The text thus seeks to reduce the concentration of executive power around the presidency, but it does not transform Senegal into a parliamentary system. The president remains the central figure of the executive, but the stated goal is to better distribute responsibilities.

Strengthened separation between the presidential function and political parties

In the current system, the president can maintain responsibilities within a political party. The reform now prohibits the head of state from leading a party or coalition of parties.

He could only hold a ceremonial role within a party and could only participate in an electoral campaign in one specific case: when he himself is a candidate for re-election.

The text also broadens incompatibility rules: the president could not hold any other public or private function, even unpaid.

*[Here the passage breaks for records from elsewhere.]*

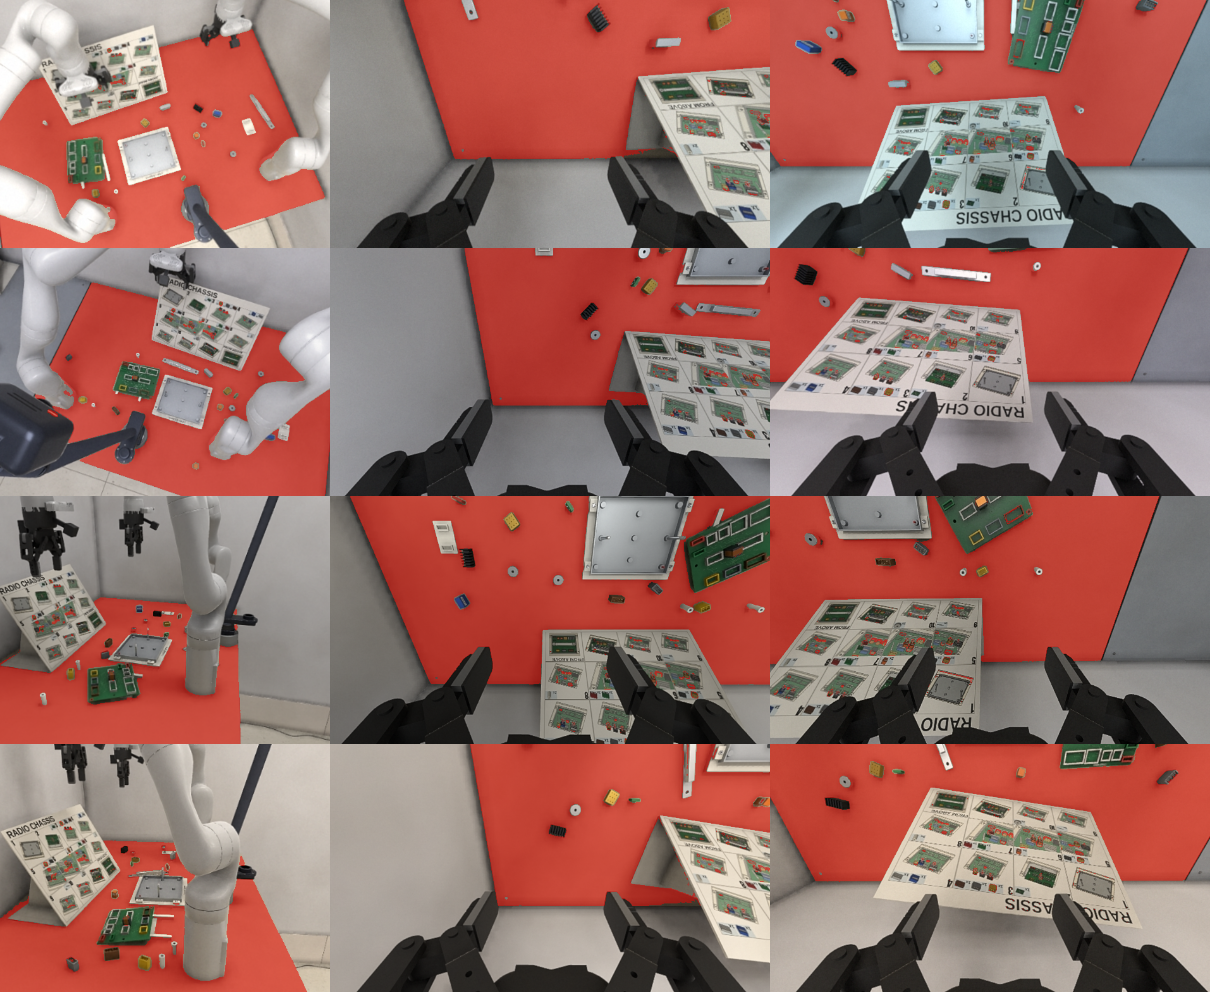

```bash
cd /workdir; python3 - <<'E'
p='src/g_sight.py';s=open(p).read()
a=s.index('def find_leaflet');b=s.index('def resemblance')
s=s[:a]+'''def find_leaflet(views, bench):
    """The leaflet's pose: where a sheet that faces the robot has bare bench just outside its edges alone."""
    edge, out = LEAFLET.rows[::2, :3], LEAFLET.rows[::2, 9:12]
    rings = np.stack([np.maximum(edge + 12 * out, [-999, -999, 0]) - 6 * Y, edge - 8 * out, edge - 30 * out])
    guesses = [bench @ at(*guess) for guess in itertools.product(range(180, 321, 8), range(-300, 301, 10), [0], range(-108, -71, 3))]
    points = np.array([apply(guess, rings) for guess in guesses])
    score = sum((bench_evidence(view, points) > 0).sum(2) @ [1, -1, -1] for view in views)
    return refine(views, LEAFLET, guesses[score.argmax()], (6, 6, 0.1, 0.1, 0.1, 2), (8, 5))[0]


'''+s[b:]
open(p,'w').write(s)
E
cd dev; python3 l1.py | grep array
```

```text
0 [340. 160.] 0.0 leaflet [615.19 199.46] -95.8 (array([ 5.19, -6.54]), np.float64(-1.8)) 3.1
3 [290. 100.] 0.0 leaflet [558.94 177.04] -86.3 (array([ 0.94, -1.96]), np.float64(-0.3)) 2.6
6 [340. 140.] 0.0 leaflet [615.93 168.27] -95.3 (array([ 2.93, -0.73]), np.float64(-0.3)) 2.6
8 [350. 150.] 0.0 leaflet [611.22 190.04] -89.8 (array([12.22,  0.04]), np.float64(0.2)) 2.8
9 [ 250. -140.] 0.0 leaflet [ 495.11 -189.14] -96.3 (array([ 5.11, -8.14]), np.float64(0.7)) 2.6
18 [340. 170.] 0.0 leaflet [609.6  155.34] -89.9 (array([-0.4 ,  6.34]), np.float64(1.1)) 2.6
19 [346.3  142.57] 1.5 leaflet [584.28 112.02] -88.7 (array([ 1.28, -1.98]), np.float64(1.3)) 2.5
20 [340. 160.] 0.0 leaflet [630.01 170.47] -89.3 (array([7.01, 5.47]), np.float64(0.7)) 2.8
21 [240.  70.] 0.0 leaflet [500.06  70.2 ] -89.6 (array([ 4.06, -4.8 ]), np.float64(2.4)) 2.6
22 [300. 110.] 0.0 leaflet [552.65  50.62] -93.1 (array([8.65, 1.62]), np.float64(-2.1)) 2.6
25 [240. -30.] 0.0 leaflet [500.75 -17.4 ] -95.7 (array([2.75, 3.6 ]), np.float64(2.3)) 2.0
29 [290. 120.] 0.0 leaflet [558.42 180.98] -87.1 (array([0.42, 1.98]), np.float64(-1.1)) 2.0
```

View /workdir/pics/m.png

The stated objective is to strengthen the neutrality of the presidential function and avoid confusion between the state and the party apparatus.

Supporters of the text see it as a guarantee of institutional impartiality, while opponents believe this rule could limit the political link between an elected president and the majority that brought him to power.

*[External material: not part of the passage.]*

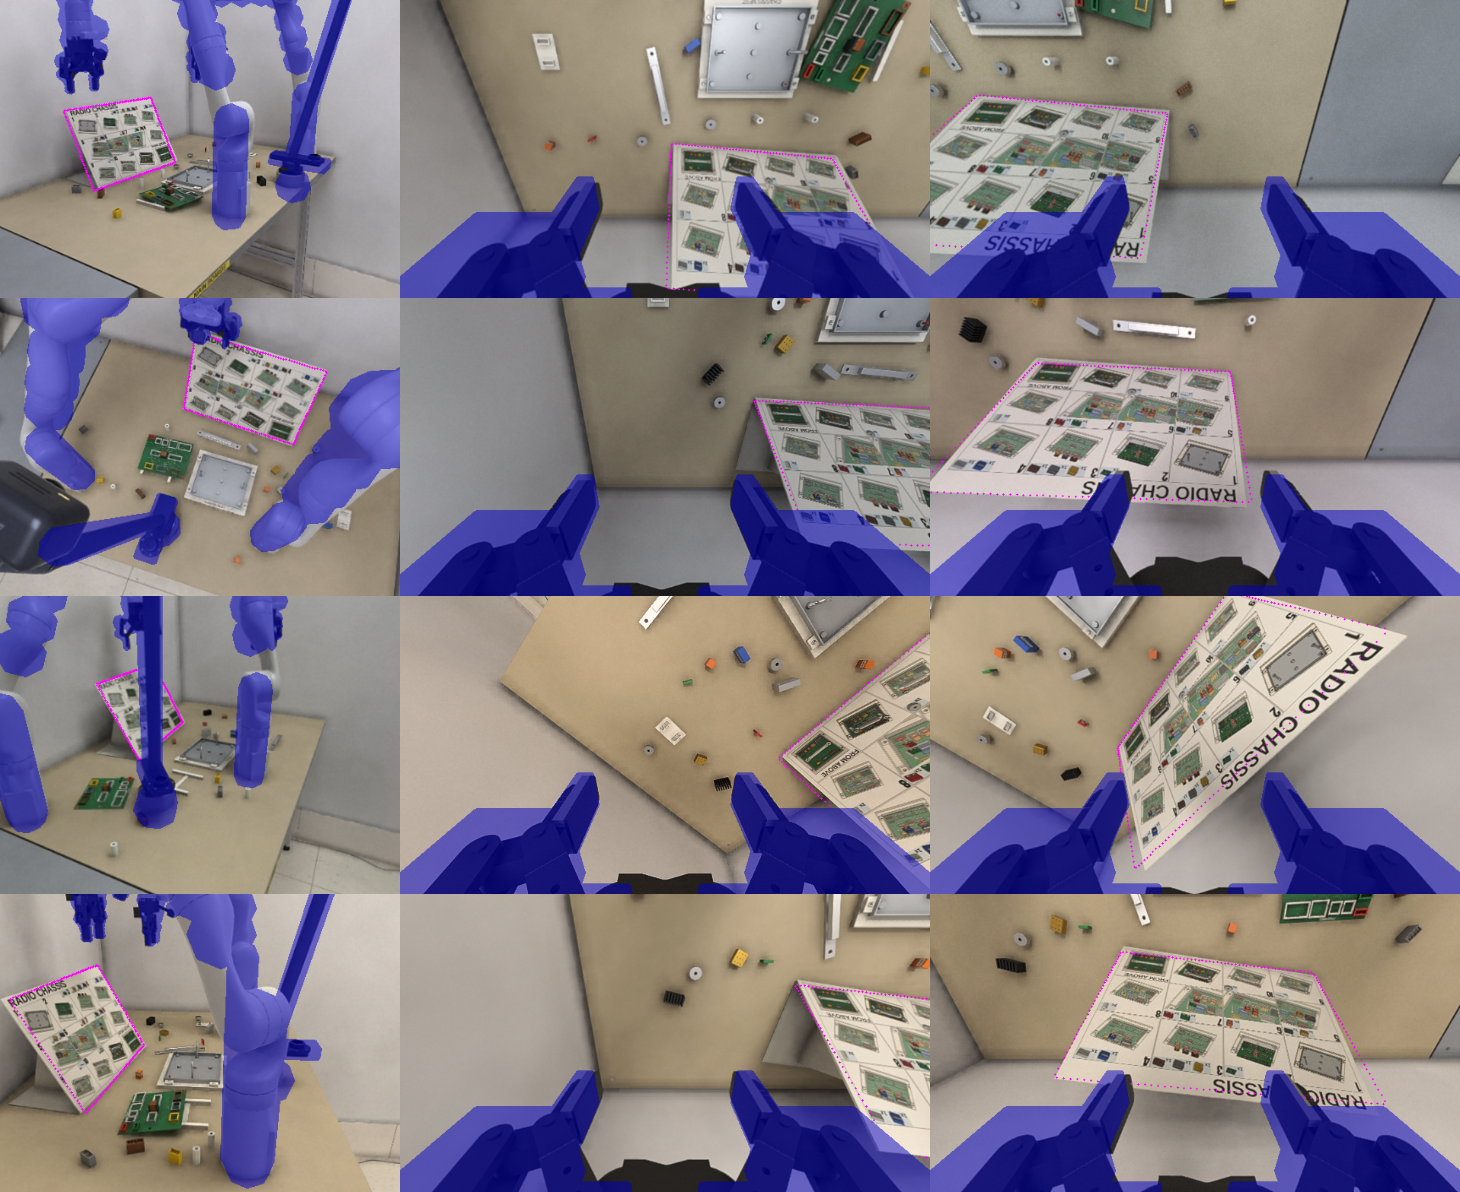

A strengthened Parliament in its oversight role

The constitutional reform provides for enhanced powers for the National Assembly. Deputies would have increased oversight tools, including through investigative committees that can hear any person deemed useful, as well as a resolution right allowing Parliament to adopt orientation texts.

The government would also have to report more on the management of natural resources, with an obligation to inform deputies about investment agreements in strategic sectors.

The reform also prohibits holding both a ministerial post and a local mandate as mayor or president of a departmental council.

Better regulating the transition between two presidents

Newly elected Senegalese president Bassirou Diomaye Faye (left) shakes hands with former president Macky Sall (right) during a photo session after swearing in before the Constitutional Council, at the inauguration ceremony in Dakar, Senegal, 2 April 2024

Crédit photo, Getty Images

The reform also creates a legal framework for the transition period between a presidential election and the new head of state taking office.

During this phase, the outgoing president would be limited in certain decisions that durably commit the country.

He could notably not conclude certain strategic contracts, sign certain international agreements, or undertake major financial operations, except where necessary for the continuity of the state.

The aim is to prevent a power nearing the end of its mandate from making consequential decisions for its successor just before leaving office.

What remains unchanged in the reform project

Despite the proposed transformations, the constitutional reform does not alter several foundations of Senegal’s political system.

The president will continue to be elected by direct universal suffrage, with a term limited to two consecutive five-year periods.

The republican form of the state also remains unchanged, as do the fundamental principles protected by Article 103 of the Constitution.

Thus, the text does not mark the advent of a new republic: it aims rather to reorganise the functioning of institutions and rebalance relations between powers without altering the general nature of the regime.